No dobra. Wiecie już, że "Polowanie na małego szczupaka" jest książką niezwykłą, wyważoną, nie szukającą poklasku. Nadal jednak wiecie niewiele o języku i wartościach jakie porusza. Zacznę zatem przewrotnie, od końca. Juhani Karila pisze o miłości. Nie tej płomiennej, romantycznej, wiecznej. Raczej o miłości młodzieńczej, która pod wpływem różnych okoliczności, staje się niemym porozumieniem. Fiński pisarz mówi też sporo o ludziach i to właściwie nigdy w sposób jednowymiarowy. Już sama główna bohaterka ma przecież co najmniej dwie twarze, o czym najlepiej świadczy zaprezentowana wersja zdarzeń sprzed lat. A inni? Czarownicy bywają uczynni i zabawni, ale jak coś ich wkurzy, to nasyłają na niczego nieświadomą osobę jakieś człapiące marzanny czy inne stwory. Policjantka i jej dochodzenie, choć zakończone przecież sukcesem, również bardziej przywodzi na myśl losy Careya Mahoneya, niż poważne śledztwo. Karila jest zabawny i celny w swoich obserwacjach. W sumie nie interesuje go to, że pewne rzeczy upraszcza, że nie ma ta książka nic wspólnego z aktualnymi wydarzeniami na świecie. I super. Tym mnie kupił w całości.

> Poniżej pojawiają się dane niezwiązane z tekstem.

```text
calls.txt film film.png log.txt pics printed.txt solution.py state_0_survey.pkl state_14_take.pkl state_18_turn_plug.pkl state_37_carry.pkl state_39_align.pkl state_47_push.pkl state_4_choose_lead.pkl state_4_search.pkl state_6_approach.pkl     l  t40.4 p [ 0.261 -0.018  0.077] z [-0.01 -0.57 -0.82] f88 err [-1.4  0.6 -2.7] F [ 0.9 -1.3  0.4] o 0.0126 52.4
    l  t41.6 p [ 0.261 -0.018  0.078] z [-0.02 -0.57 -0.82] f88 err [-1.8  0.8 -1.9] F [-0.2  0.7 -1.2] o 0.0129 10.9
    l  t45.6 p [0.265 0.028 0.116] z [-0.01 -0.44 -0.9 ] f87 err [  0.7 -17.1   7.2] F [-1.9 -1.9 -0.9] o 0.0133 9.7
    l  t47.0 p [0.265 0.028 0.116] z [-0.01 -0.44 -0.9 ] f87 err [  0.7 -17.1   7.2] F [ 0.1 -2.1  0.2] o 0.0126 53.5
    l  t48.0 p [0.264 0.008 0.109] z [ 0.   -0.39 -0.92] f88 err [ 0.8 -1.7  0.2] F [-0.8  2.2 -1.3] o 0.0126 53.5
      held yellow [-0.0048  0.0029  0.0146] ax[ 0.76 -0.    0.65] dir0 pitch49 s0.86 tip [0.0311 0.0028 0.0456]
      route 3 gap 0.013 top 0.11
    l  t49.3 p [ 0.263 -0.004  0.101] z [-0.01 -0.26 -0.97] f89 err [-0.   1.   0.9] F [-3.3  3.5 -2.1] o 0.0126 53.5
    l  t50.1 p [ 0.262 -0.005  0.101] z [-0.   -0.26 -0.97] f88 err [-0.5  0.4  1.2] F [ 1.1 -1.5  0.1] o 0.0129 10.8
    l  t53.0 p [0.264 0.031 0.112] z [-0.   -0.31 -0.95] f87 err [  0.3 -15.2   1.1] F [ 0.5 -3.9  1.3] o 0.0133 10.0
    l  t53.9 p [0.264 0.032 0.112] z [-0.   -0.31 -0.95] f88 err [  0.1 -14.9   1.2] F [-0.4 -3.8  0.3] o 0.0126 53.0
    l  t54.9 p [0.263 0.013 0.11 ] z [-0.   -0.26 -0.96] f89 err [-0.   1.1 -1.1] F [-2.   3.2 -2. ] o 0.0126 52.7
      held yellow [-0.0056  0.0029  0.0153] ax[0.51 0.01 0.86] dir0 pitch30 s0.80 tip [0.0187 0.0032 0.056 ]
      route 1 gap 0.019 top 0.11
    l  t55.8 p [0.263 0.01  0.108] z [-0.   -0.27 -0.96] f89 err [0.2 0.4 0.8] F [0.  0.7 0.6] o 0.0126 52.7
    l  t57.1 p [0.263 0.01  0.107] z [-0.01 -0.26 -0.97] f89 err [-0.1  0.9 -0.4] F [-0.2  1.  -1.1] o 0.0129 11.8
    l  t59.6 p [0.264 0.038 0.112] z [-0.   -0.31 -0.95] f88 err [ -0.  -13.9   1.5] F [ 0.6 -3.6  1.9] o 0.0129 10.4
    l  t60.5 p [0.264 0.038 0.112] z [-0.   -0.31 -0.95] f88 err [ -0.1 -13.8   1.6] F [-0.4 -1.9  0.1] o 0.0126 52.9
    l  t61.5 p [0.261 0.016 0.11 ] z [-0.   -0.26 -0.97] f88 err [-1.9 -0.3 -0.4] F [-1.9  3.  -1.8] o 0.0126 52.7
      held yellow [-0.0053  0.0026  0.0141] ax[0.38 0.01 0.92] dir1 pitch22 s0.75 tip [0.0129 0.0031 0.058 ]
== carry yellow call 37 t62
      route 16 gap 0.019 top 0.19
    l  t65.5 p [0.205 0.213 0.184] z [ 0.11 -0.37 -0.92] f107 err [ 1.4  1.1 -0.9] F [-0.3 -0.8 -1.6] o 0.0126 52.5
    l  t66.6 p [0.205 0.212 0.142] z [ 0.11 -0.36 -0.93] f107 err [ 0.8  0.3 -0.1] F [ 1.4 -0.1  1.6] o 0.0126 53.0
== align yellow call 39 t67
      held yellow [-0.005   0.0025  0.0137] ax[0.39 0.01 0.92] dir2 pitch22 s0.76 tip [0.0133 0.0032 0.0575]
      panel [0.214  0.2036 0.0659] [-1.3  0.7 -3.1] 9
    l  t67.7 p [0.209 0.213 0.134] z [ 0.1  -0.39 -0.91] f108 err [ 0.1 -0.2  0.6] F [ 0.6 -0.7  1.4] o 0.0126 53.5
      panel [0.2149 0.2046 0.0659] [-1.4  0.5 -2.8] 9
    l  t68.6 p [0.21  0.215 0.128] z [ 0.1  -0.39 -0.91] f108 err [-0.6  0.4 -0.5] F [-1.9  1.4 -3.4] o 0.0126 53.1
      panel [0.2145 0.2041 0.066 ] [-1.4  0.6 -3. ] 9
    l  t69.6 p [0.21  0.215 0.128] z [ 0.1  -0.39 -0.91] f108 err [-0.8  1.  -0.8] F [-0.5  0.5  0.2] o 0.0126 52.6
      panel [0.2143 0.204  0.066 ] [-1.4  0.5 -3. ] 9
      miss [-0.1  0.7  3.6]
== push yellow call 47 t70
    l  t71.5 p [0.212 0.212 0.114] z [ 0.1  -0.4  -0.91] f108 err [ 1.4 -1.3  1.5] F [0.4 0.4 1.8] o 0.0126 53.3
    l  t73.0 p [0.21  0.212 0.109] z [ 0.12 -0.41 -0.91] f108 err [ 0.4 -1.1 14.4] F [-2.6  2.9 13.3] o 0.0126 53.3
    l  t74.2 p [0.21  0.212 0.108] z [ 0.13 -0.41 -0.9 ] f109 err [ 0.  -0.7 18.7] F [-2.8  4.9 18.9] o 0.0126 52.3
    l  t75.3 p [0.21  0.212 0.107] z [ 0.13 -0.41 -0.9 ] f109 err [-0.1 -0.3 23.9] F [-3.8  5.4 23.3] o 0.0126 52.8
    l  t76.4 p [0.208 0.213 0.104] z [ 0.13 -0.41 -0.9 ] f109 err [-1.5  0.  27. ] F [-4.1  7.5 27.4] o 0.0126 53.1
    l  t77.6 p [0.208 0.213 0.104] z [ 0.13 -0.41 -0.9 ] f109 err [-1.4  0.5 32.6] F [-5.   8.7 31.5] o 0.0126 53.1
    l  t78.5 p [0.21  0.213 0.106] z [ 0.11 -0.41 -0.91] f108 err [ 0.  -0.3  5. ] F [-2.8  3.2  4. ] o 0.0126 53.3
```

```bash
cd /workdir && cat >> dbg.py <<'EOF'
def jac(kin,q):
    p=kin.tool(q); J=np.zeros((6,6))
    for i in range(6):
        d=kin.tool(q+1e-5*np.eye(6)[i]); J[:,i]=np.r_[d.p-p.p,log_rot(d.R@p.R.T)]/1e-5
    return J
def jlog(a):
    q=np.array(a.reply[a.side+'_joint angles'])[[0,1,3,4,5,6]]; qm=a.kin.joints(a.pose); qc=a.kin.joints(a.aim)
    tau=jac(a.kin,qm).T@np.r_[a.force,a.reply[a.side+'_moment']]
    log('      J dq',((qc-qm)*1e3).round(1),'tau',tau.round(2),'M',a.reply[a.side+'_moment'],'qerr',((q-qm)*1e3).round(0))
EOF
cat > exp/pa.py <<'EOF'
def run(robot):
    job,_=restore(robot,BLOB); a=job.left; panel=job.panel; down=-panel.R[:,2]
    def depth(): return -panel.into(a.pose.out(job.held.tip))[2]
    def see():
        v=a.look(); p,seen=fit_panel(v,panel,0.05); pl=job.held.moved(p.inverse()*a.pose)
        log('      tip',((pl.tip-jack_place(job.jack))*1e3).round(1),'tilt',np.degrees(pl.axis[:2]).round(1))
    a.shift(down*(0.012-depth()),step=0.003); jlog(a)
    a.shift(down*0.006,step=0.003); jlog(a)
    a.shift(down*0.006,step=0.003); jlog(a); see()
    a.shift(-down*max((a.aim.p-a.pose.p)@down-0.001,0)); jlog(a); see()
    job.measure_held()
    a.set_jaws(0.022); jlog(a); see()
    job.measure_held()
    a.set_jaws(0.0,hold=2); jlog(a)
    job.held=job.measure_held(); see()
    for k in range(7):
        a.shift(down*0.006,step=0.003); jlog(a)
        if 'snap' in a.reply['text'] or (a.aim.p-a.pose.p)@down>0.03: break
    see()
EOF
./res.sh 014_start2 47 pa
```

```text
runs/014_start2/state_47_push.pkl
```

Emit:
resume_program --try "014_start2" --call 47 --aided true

Jeszcze słów parę o języku. W oryginale książka została w dużej części napisana gwarą. Autor tłumaczenia, Pan Sebastian Musielak, doszedł do wniosku, że w wersji polskiej musi być ona zatem również w jakiś sposób zapisana potocznie. W ten sposób wszystkie dialogi prowadzone są w języku niewygodnym do czytania. To taki miszmasz wielu dialektów spotykanych w różnych miejscach Polski. Raz czujemy w zdaniu domieszkę mazurszczyzny, by po chwile pojawiły się naleciałości kaszubskie, śląskie czy wielkopolskie. Wielu to pewnie zrazi, innych z kolei zachwyci. Ja chciałem podkreślić jedną ważną rzecz – jakkolwiek by tego nie oceniać, Pan Musielak jest w swoim postępowaniu konsekwentny. I za to należy mu się uznanie.

Daję sobie włosa z głowy wyrwać, że „Polowanie na małego szczupaka” nie będzie dla Was najlepszą książką przeczytaną w tym roku. To raczej nie jest pozycja rankingowa, bo przez swój lekki ton, pewnie przegra z książkami o wyższym ciężarze gatunkowym. Nie jest to też typowa komedia, choć przy lekturze uśmiech nie raz wykwitnie Wam na ustach. Tak szczerze, to w ogóle nie jest pozycja gatunkowa. Można tu przecież znaleźć elementy fantasty, dramatu czy grozy. To jedyny w swoim rodzaju kocioł, z którego każdy może wyciągnąć co tylko zechce. Takie powieści rzadko się trafiają i chociażby z tego powodu, warto dać jej szansę.